C.S. Lewis was famous for taking ordinary topics, injecting them with an unexpected twist of thought, and presenting them in a fanciful way for his readers. His thoughts on Christmas are no exception.

In 1954, Lewis sat down to write an essay entitled Xmas and Christmas: A Lost Chapter from Herodotus. The essay described the fictitious island of Niatirb (aka Britain) which had a yearly celebration called “Exmas.”

As Lewis goes on to explain, the celebration of Exmas is characterized by insanity in which individuals run around sending greeting cards and buying gifts for others because it is demanded of them. Such insanity naturally brings the following results:

“And the sellers of gifts no less than the purchasers become pale and weary, because of the crowds and the fog, so that any man who came into a Niatirbian city at this season would think some great public calamity had fallen on Niatirb. This fifty days of preparation is called in their barbarian speech the Exmas Rush.

But when the day of the festival comes, then most of the citizens, being exhausted with the Rush, lie in bed till noon. But in the evening they eat five times as much supper as on other days and, crowning themselves with crowns of paper, they become intoxicated.”

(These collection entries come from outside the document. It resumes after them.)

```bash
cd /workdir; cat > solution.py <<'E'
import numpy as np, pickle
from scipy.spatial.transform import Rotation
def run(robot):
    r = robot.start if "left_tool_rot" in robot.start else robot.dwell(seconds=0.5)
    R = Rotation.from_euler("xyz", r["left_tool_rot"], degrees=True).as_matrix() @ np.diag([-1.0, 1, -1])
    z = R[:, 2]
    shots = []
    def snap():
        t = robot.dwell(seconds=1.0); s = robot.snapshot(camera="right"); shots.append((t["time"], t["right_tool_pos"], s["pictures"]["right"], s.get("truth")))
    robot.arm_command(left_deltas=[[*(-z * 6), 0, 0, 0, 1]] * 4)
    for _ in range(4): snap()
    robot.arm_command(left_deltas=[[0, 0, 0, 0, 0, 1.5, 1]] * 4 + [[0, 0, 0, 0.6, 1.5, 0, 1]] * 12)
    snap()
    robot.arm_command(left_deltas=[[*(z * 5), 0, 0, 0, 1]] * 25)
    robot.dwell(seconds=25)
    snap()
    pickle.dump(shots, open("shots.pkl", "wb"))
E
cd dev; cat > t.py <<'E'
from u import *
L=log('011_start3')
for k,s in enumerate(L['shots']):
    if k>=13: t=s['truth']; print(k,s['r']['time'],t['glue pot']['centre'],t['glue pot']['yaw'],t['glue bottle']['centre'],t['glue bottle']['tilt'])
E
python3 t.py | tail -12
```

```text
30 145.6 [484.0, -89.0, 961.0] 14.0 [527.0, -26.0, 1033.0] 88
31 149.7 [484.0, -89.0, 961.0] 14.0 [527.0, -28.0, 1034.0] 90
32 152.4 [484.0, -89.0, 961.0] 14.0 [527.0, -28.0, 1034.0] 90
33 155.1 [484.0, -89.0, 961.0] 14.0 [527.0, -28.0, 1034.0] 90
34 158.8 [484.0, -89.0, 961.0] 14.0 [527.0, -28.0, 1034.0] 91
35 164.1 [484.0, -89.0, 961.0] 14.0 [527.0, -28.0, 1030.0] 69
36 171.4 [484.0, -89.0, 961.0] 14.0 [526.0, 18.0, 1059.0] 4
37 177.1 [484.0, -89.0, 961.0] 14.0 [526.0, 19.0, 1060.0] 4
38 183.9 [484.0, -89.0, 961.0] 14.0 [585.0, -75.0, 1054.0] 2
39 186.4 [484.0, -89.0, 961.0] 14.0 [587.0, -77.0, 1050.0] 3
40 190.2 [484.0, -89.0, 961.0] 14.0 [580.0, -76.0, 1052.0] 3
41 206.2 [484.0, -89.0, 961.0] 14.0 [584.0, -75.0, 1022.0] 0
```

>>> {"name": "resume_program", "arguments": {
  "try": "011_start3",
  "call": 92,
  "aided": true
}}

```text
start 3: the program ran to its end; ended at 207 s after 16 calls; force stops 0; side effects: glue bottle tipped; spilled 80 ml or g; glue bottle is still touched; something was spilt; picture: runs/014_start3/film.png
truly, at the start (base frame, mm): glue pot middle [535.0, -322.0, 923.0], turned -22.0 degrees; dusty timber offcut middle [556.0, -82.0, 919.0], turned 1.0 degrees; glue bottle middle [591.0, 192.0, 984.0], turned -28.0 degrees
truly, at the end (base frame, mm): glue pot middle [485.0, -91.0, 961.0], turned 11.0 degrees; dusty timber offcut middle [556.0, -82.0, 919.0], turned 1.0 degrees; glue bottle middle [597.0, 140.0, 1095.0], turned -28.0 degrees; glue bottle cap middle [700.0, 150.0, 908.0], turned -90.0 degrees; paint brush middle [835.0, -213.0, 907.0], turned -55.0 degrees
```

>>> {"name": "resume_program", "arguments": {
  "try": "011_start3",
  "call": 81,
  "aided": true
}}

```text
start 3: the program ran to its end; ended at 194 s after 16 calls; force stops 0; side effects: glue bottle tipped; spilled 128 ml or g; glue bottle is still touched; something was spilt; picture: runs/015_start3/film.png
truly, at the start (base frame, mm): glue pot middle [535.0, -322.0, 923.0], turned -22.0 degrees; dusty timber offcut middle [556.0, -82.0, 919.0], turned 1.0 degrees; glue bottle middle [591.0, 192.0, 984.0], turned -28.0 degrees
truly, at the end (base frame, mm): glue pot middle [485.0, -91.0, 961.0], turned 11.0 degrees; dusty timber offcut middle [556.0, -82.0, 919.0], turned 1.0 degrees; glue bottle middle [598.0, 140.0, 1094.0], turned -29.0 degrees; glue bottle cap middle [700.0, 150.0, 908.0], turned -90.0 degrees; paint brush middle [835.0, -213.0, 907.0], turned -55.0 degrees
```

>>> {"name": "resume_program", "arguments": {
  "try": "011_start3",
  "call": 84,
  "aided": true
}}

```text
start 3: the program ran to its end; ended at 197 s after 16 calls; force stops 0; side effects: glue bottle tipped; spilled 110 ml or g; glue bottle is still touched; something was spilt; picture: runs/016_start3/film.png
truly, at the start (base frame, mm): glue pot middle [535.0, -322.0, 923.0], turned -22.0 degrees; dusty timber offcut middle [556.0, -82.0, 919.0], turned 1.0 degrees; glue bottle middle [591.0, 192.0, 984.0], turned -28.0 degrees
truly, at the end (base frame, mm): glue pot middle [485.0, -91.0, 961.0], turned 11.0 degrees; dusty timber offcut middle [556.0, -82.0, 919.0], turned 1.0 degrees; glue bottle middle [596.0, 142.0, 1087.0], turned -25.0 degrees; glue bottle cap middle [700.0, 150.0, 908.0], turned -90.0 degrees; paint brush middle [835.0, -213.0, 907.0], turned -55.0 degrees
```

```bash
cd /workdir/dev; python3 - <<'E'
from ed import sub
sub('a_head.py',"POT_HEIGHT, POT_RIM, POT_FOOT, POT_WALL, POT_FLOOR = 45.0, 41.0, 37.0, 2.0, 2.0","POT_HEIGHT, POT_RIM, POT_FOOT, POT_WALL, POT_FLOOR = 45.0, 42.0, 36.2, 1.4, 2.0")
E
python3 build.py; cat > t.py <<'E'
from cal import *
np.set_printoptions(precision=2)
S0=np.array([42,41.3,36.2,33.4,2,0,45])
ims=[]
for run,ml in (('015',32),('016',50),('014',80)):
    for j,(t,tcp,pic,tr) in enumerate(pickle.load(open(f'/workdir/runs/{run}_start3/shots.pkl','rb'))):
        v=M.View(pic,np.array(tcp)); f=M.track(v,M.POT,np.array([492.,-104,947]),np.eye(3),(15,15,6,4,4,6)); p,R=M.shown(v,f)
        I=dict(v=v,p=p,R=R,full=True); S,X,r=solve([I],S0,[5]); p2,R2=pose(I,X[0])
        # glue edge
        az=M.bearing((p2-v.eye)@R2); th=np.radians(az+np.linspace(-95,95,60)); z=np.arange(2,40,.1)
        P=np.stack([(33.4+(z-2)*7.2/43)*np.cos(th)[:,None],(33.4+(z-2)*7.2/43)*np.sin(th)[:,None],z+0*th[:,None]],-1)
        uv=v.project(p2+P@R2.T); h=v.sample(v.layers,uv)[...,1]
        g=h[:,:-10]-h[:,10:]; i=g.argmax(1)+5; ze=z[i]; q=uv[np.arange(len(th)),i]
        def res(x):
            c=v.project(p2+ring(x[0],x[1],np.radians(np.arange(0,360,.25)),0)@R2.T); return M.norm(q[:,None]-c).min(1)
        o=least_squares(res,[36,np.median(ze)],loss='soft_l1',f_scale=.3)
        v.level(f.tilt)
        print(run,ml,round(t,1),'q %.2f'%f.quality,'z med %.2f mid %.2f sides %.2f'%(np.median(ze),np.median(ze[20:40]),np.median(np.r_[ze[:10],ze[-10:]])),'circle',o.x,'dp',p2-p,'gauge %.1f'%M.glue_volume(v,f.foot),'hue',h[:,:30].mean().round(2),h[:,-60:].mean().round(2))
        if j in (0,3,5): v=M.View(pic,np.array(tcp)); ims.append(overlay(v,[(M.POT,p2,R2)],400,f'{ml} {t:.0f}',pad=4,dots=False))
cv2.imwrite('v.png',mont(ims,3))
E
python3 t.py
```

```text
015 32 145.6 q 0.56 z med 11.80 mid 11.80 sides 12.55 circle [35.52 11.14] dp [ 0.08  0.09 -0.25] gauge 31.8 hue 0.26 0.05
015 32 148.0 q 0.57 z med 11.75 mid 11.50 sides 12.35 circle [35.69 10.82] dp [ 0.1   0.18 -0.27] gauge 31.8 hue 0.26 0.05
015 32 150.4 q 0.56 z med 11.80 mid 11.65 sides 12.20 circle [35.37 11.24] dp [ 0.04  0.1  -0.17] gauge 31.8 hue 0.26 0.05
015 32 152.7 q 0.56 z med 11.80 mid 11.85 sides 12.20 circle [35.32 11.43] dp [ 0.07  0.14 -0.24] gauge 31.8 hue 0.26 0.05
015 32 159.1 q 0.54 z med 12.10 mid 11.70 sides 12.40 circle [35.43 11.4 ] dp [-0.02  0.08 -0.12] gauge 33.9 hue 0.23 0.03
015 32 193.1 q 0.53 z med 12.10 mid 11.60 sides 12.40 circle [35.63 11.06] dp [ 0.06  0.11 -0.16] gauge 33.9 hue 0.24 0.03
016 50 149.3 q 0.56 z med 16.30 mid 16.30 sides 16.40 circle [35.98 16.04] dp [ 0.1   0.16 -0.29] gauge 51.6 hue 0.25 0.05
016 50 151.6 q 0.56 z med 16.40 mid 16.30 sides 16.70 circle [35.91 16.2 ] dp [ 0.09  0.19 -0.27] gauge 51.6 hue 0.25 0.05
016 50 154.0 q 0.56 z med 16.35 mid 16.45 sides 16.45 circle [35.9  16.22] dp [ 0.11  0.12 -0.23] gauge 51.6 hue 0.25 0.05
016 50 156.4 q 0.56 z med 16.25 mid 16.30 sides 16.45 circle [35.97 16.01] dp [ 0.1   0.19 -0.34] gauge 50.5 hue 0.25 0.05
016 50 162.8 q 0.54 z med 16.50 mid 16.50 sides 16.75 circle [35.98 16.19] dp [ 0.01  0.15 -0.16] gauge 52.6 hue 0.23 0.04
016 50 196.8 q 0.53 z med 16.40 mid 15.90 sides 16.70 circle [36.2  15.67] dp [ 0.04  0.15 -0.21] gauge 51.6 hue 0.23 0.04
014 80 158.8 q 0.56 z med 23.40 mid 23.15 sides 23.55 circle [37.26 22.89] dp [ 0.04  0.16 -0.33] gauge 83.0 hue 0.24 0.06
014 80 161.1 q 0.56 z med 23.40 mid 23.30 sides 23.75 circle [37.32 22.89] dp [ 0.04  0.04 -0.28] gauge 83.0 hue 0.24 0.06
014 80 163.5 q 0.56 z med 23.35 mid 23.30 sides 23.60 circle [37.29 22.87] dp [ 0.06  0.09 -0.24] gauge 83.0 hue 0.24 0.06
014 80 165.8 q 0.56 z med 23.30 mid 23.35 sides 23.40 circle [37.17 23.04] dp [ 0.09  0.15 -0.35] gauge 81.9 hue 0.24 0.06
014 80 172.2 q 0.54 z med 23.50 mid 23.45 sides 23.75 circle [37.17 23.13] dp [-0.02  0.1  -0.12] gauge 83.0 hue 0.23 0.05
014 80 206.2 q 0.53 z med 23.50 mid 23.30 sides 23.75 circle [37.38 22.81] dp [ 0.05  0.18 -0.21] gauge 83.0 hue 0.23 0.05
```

What’s often overlooked in the Exmas Rush, Lewis reports, is a much smaller, simpler celebration known as “Crissmas.”

“But the few among the Niatirbians have also a festival, separate and to themselves, called Crissmas, which is on the same day as Exmas. And those who keep Crissmas, doing the opposite to the majority of the Niatirbians, rise early on that day with shining faces and go before sunrise to certain temples where they partake of a sacred feast. And in most of the temples they set out images of a fair woman with a new-born Child on her knees and certain animals and shepherds adoring the Child.”

Lewis ends his tale of Exmas on Niatirb with the conclusion that Crissmas and Exmas are simply not the same festival for two reasons:

“But what Hecataeus says, that Exmas and Crissmas are the same, is not credible. For first, the pictures which are stamped on the Exmas-cards have nothing to do with the sacred story which the priests tell about Crissmas. And secondly, the most part of the Niatirbians, not believing the religion of the few, nevertheless send the gifts and cards and participate in the Rush and drink, wearing paper caps. But it is not likely that men, even being barbarians, should suffer so many and great things in honour of a god they do not believe in.”

Lewis’s words present several poignant questions. Like the citizens of Niatirb, the Christmas rush annually wears out many Americans. But is this Christmas rush a bit hypocritical on the part of both Christians and non-Christians? If non-Christians don’t believe in the birth of Christ, then why do they go to the trouble to recognize the holiday? And if Christians truly wished to honor the birth of their Savior, then wouldn’t they be more willing to do away with the madness which accompanies the holiday in order to focus more on Him?